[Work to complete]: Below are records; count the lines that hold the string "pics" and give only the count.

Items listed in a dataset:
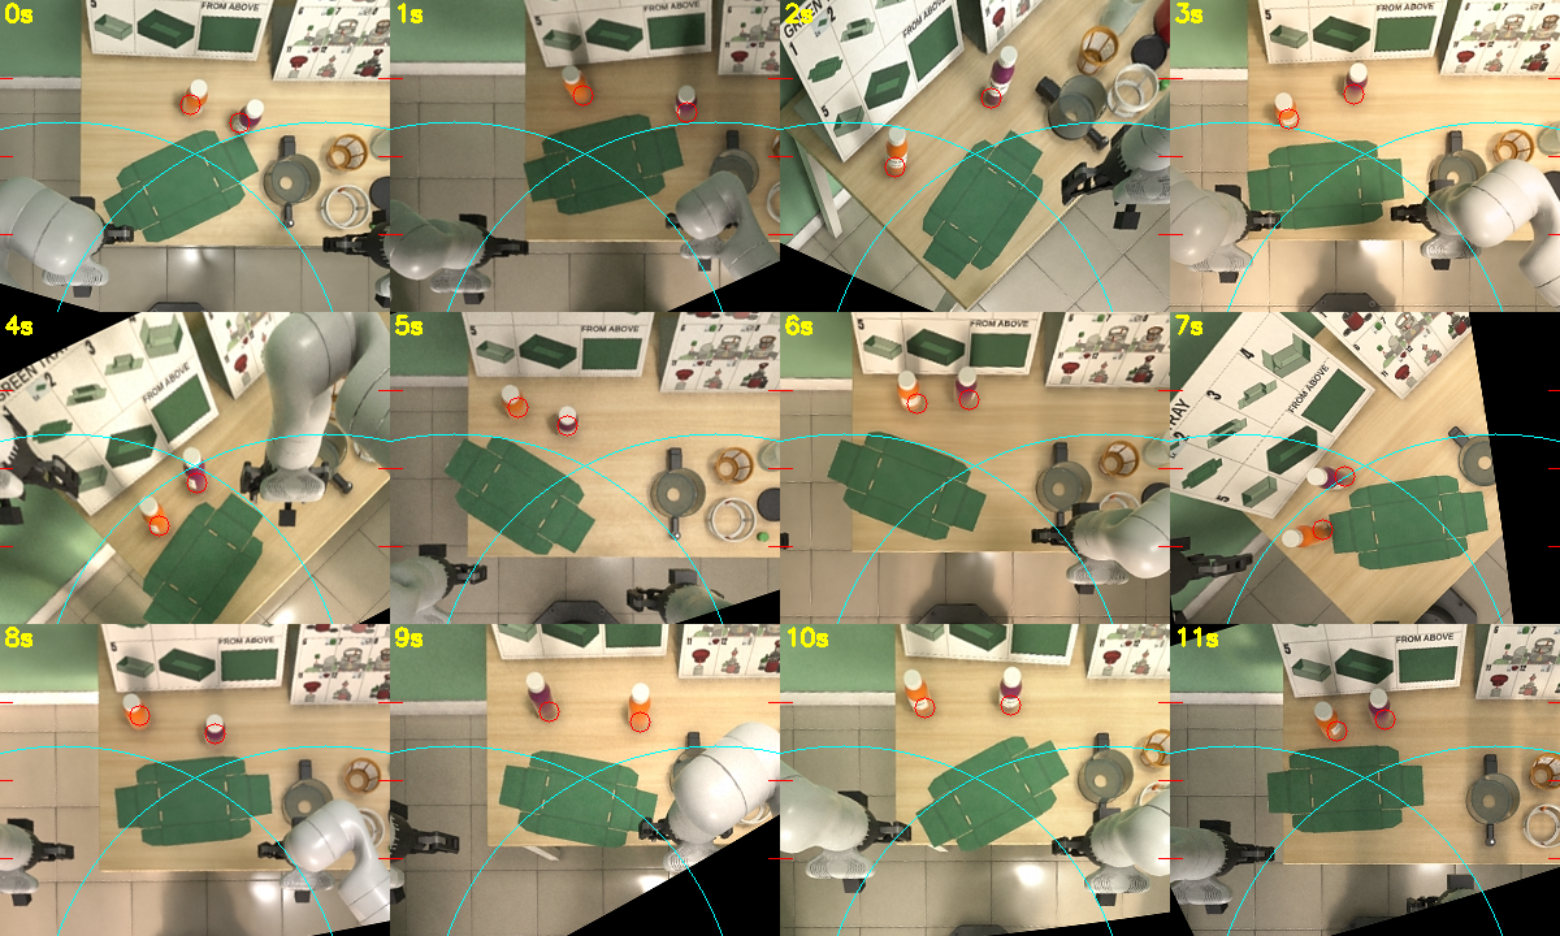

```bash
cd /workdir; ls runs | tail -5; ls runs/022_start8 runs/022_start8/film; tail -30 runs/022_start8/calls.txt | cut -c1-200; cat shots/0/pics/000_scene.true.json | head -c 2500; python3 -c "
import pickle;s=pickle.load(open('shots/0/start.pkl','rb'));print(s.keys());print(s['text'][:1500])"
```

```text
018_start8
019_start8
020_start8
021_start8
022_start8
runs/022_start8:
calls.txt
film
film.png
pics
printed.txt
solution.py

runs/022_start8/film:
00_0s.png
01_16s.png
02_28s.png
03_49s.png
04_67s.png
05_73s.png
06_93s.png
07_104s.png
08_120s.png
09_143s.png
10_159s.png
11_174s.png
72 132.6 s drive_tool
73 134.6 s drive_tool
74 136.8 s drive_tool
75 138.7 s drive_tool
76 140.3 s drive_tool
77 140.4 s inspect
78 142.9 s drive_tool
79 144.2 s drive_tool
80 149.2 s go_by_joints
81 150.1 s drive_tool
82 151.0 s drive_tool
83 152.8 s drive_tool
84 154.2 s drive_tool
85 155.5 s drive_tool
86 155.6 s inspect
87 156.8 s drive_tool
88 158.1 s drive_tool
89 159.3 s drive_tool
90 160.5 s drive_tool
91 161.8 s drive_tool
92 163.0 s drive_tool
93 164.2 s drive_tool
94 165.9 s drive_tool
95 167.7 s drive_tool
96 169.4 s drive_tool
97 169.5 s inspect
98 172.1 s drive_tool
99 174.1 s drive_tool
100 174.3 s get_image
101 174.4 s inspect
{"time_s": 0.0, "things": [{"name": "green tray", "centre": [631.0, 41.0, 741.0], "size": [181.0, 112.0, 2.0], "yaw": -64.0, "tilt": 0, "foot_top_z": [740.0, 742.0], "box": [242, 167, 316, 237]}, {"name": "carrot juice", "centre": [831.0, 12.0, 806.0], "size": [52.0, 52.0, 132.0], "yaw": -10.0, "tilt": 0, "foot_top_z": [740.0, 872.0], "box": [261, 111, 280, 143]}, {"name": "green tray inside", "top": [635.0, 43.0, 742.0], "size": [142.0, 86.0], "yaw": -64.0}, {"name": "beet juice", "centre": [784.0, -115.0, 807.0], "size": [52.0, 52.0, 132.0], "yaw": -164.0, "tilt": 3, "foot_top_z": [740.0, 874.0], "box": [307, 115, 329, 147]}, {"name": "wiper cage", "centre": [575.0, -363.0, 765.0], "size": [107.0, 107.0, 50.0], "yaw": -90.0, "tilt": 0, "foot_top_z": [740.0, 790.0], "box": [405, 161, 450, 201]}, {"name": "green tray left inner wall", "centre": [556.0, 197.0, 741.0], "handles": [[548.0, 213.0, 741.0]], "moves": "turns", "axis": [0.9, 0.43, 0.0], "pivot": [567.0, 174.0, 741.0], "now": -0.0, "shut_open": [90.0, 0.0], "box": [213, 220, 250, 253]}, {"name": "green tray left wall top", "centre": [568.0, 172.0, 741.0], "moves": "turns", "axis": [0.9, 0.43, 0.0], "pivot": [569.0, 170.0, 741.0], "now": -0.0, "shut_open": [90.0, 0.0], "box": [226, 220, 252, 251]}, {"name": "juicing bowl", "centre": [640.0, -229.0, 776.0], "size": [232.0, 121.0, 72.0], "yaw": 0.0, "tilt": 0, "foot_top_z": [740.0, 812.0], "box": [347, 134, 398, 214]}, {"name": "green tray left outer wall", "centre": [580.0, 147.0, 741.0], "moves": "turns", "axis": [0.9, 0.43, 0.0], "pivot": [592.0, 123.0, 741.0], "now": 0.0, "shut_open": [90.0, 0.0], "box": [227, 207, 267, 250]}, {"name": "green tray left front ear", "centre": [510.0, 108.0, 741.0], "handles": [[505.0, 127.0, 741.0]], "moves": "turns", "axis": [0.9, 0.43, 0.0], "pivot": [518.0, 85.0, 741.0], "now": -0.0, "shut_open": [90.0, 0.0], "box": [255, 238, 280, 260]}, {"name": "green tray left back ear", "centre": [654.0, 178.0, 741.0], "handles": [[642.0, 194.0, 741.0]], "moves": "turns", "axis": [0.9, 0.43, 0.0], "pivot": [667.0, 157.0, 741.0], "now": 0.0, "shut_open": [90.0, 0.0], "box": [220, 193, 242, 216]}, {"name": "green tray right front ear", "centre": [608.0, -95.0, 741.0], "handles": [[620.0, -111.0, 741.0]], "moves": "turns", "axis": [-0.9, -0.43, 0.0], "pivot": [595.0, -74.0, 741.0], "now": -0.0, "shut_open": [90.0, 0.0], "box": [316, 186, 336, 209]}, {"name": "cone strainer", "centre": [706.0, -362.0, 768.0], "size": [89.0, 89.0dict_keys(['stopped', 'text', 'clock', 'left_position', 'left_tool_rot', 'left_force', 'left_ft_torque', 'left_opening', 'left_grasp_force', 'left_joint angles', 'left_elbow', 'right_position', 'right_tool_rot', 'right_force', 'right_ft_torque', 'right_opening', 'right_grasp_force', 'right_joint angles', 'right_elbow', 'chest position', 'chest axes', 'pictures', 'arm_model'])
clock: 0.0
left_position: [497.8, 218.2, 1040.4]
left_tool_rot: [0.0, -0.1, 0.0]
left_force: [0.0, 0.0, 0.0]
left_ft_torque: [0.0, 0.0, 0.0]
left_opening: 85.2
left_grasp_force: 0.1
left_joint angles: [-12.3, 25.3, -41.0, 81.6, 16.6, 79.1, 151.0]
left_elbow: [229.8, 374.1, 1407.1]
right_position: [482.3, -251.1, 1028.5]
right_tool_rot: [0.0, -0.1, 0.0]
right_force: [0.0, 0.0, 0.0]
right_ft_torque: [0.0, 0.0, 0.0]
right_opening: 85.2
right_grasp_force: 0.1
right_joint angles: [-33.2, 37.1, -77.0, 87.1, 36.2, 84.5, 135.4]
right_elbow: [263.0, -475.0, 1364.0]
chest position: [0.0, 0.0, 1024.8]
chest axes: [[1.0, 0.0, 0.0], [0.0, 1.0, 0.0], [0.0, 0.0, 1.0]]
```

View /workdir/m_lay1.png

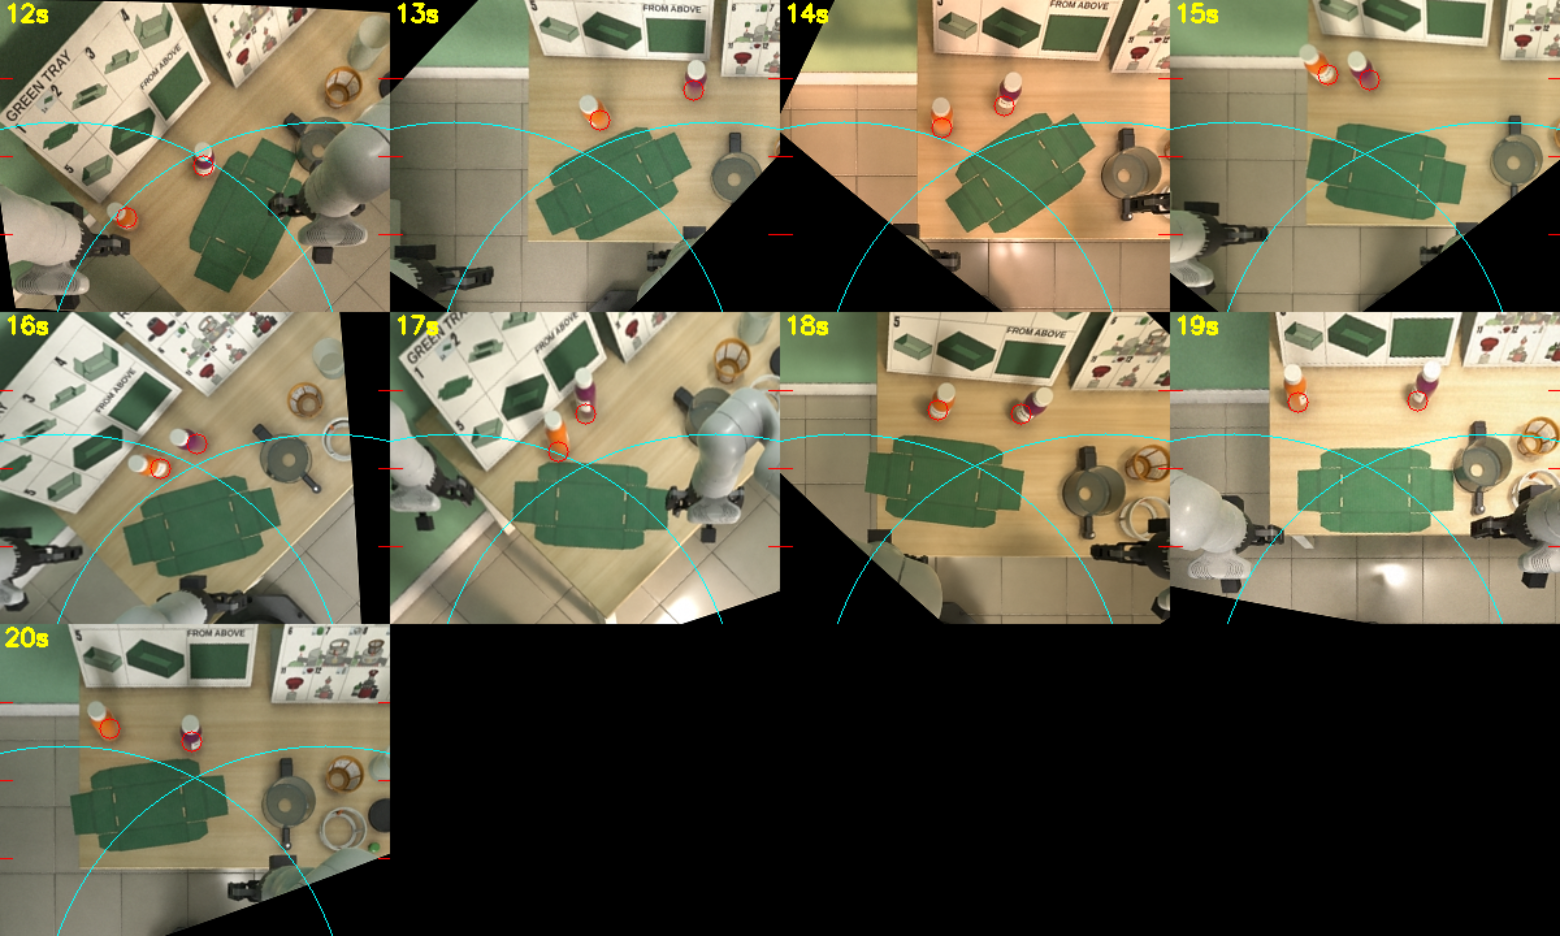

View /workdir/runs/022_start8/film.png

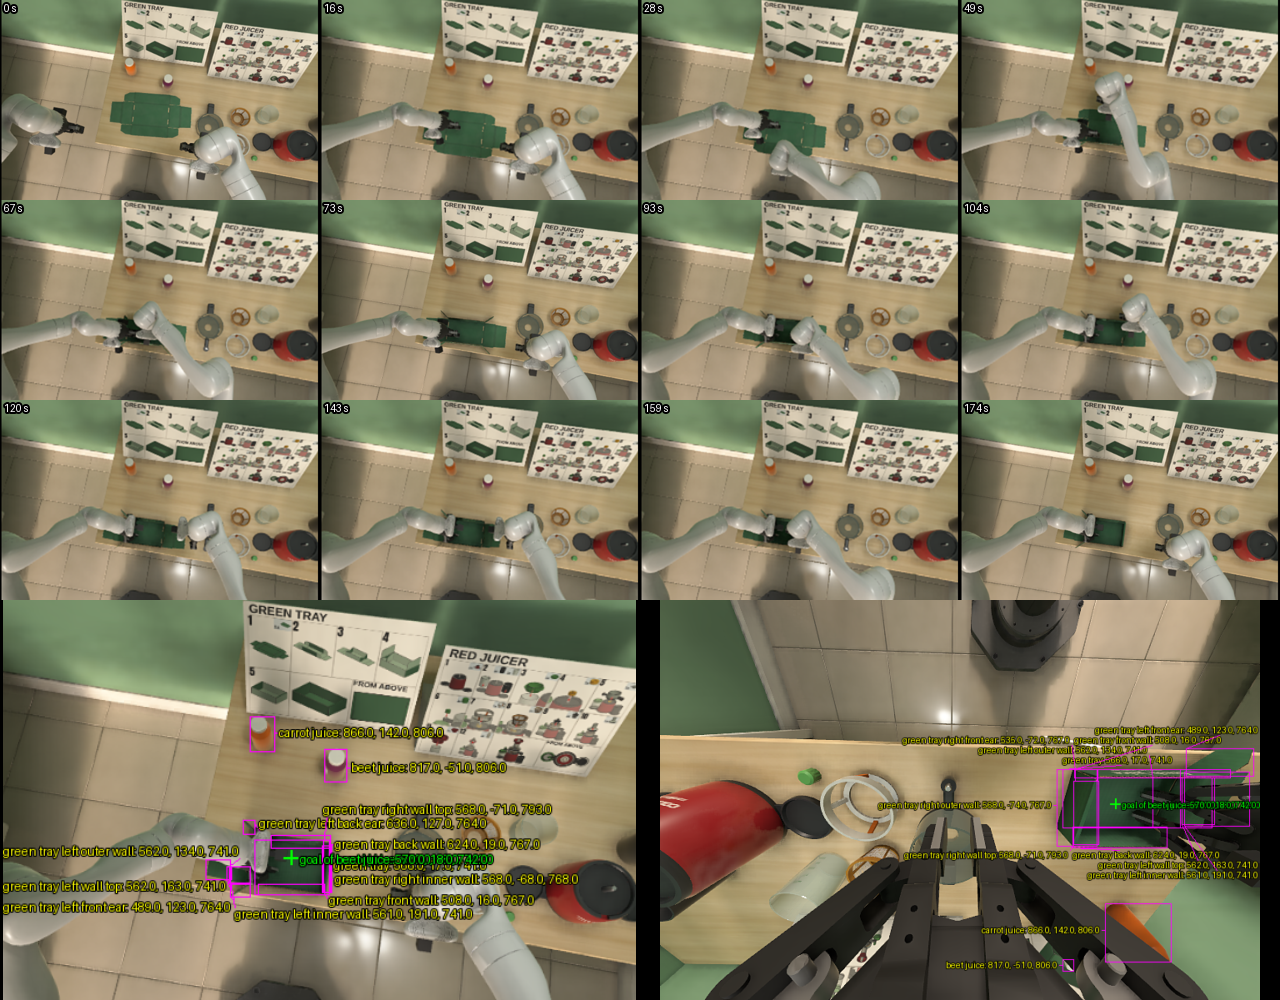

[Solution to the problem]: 2